Publikujemy list naszej czytelniczki. Tekst został zredagowany przez Styl.fm. Masz historię do opowiedzenia? Prześlij ją na: [email protected]. Wybrane teksty opublikujemy. Zastrzegamy sobie prawo do redakcji tekstu.
Obchodziliśmy roczek synka
To niesamowite, że mój synek już skończył rok. Przecież ja całkiem niedawno go urodziłam, a teraz już jest taki duży i mądry. Oczywiście z okazji urodzin postanowiliśmy wyprawić mu przyjęcie urodzinowe. Zaprosiliśmy bardzo dużo osób, żeby świętować w dużym gronie. Właśnie na takiej imprezie nam zależało.
Goście pytali, co przynieść w prezencie dla dziecka. Przygotowałam więc listę, na której umieściłam wszystkie najważniejsze rzeczy, zależało mi na tym, żeby prezenty były dobrze dobrane do zainteresowań synka, a przede wszystkim do jego wieku. Bezpieczeństwo jest najważniejsze!
Teściowa wręczyła mu TO
Goście bardzo się postarali, tylko teściowa się wykruszyła. Było mi bardzo przykro, bo kompletnie się nie postarała. A najgorsze jest to, że nie zapytała nas o zdanie i kompletnie nie interesowała się tym, czy dobrze wybrała. Po prostu poszła do sklepu i wydała niemałe pieniądze na prezent, który nie jest dostosowany do wieku dziecka, a na dodatek jest niebezpieczny!

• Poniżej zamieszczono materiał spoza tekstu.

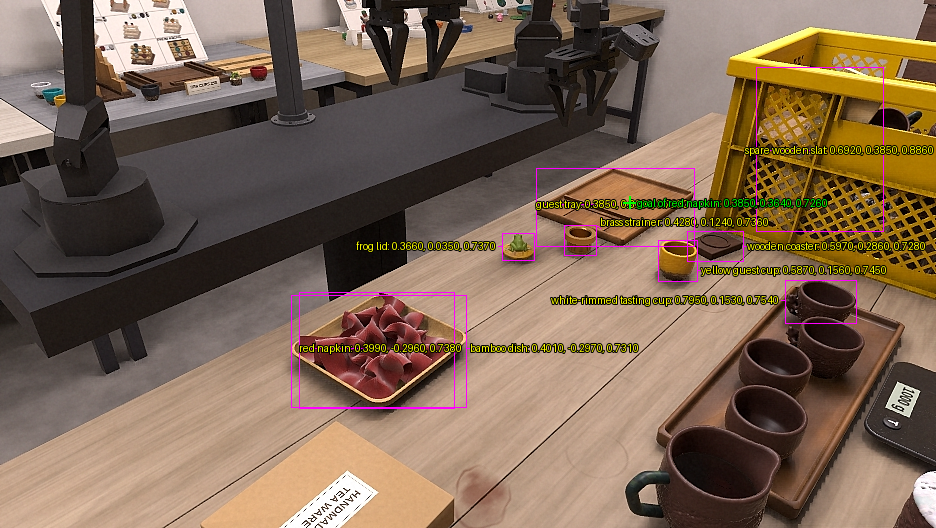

Mama mojego męża kupiła swojemu rocznemu wnukowi... Trampolinę! Przecież to jakiś koszmar. Takie małe dziecko nie ma jeszcze odpowiednio rozwiniętych mięśni, stawów, kości i nie może skakać na czymś takim.
Co mam teraz zrobić z tym prezentem?
Teściowa oczywiście tego nie rozumie i uważa, że ja przesadzam i wymyślam. Oczekuje, że nasz synek będzie korzystał z trampoliny, a dla mnie to jest po prostu wykluczone. Jak mogę go umieścić w czymś takim i liczyć na to, że nie zrobi sobie krzywdy?
Czytałam na ten temat i wiem, że na trampolinie można doznać wielu kontuzji. Chcę tego uniknąć, więc najchętniej sprzedałabym to ustrojstwo. Teściowa jednak cały czas dopytuje się o swój prezent i liczy na to, że będzie w użytku. Trudno mi to jej racjonalnie wytłumaczyć.